(余談)東大受験指導専門塾 鉄緑会
今回は少し脱線します。
中学受験を終えた息子が鉄緑会の選抜試験を受けたいといってきました。勉強をつづけたいという心意気やよし。そこで、2月某日に息子は試験を受けに行き、私たちは入会説明会に行ってきました。そこでは、すごい世界が待っていました。
後日、息子は選抜試験に不合格だった通知がきました。(残念・・・)
先生の説明
統括部長・教科主任から説明をいただきました。それはもう立て板に水のごとく、無駄のないことば・ロジックを駆使した、スラスラと流れるパーフェクトな説明でした。
- 親の想い
子どもの中学受験に対する親の想いへの問いかけから始まりました。中高一貫校の行事・イベントを通じた人間形成と、高校受験がない中での大学受験に向けたしっかりとした学力形成の2つにありますよね、との問いかけは親の想いを代弁するものでした。
- データで裏付けられた落とし穴
人間形成は中高一貫校のメリットとし、先生(開成・筑駒出身)にもその実感があることを述べました。つぎに話が学力形成に移りました。ここからが本領発揮です。
開成・筑駒生徒であっても現役東大合格率が30%であることをデータで示します。その理由として、中高一貫校であることのデメリット、つまり6年という長い期間がゆえにモチベーションが続かない点を指摘します。

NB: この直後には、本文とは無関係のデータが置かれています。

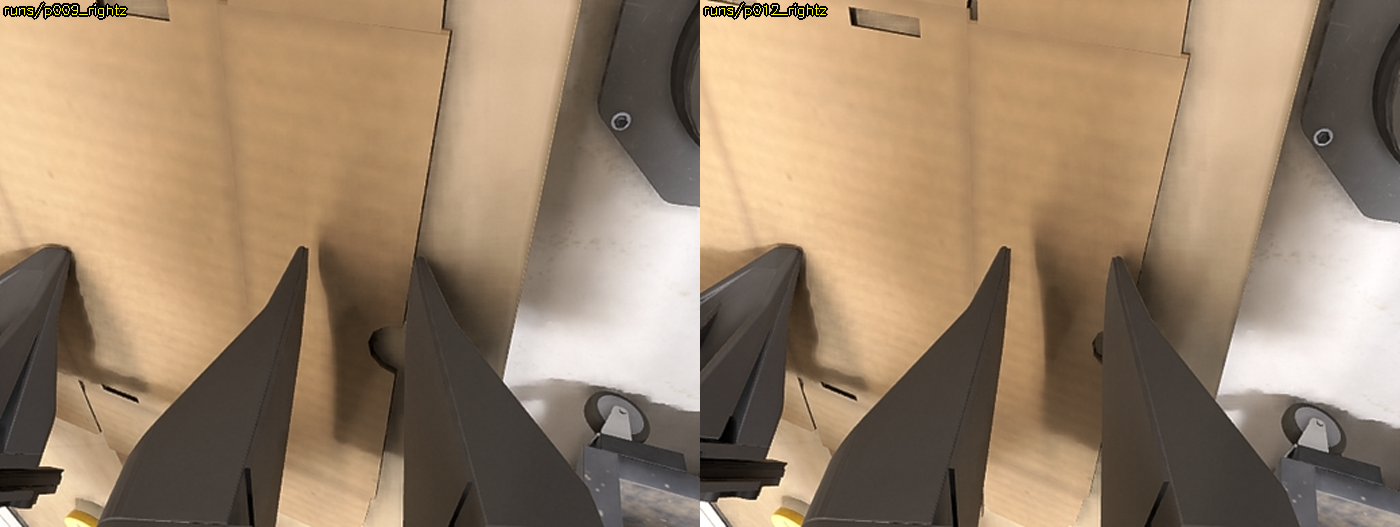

また東大受験の難しさも加えます。理IIIですら65%の得点率が必要、他も55~60%が必要という事実を示します。その上で英語の過去問を見せ、親でもまったく歯が立たないほどの難しさを語ります。
- ソリューション
親の想い(人間・学力形成)に寄り添いながらも、学力形成の落とし穴(リスク)を具体的なデータ・例で示しました。親はここであせります。そこで、出てくるのが鉄緑会のソリューション。それは、「環境」と「メソッド」です。
「環境」は同じレベルの優秀なライバル(戦友といえる)と切磋琢磨しながら学べること。先生(鉄緑会出身)が生徒のためなら居残りもいとわず熱く指導すること。この2点を挙げていました。
「メソッド」は教科ごとに詳細に説明していました。
(1)数学
1年目で中学数学をマスターします。たった1年です。学校よりも少ない時間、短い期間でなぜこれができるのか。そのカラクリは、徹底的にムダをはぶく(中学数学のカリキュラムは余分なものが多い)、問題を反復練習する、この2点でした。
2年目以降は高校数学をあつかい、らせん階段(同じことを何度も、さまざまな角度から少しずつ難しくなるように学ぶ)を上るように習得していくとのこと。らせん階段は四谷大塚でも実践されていたので、実感がわきました。
(2)英語
授業の2/3はスピーキングの学習にあて、英語を体で学ぶとのことでした。これは、翻訳に重きをおいた(親世代の)従来の学習と異なるものです。数年前に、カリキュラムを抜本的に見直したようです。
(3)その他
数学・英語でアドバンテージをとることができると、それ以外の教科は仮にビハインドしてもあとから挽回できるとのこと。また数学・英語について、学校は塾の復習の場であるとも断言されていました。
すごいの一言です。この提案を受けたら鉄緑会に入りたくなりますよね(笑)。もうコンサルといっていいと思います。
パンフレット
入会説明会では説明しきれない、鉄緑会の考えがパンフレットには表れていたので、ここで簡単に紹介します。
- 国語
究極的には解答者の人間的な深みを見るもの。ただし受験国語では特有の方法論を身に付けることで得点力を増すことができる。
- 理科
大きく得点差のつく教科で、浅薄な理解では手も足もでない。しかし数学・英語に比べると学ぶべき内容はわずか。集中学習で効率的に対策を完結できる。
- 社会
知識の多寡を競うものではなく、流れや背景、相互関係等についての深い理解を本格的な論述で試すもの。入試分析と添削指導で万全の対策をする。
「人間的な深み」「学ぶべき内容はわずか」「知識の多寡を競うものではない」、これらの力強いことばを駆使しています。的を射ており、「うんうん」とうなずけるものが多く、さすが鉄緑会と思います。
鉄緑会は実績(これまでの東大合格者数)に裏付けられた自信にあふれていますね(笑)。
その他
英単語熟語を学ぶ教材の名前が「鉄壁」でした。鉄ということば(が示唆するイメージ)に想いがあるのだと推察しました。
また、鉄緑会OB/OGのつながりも深いようです。先生がOB/OGと会食をしたり、OB/OGをまねいて現役生徒に話をしたり。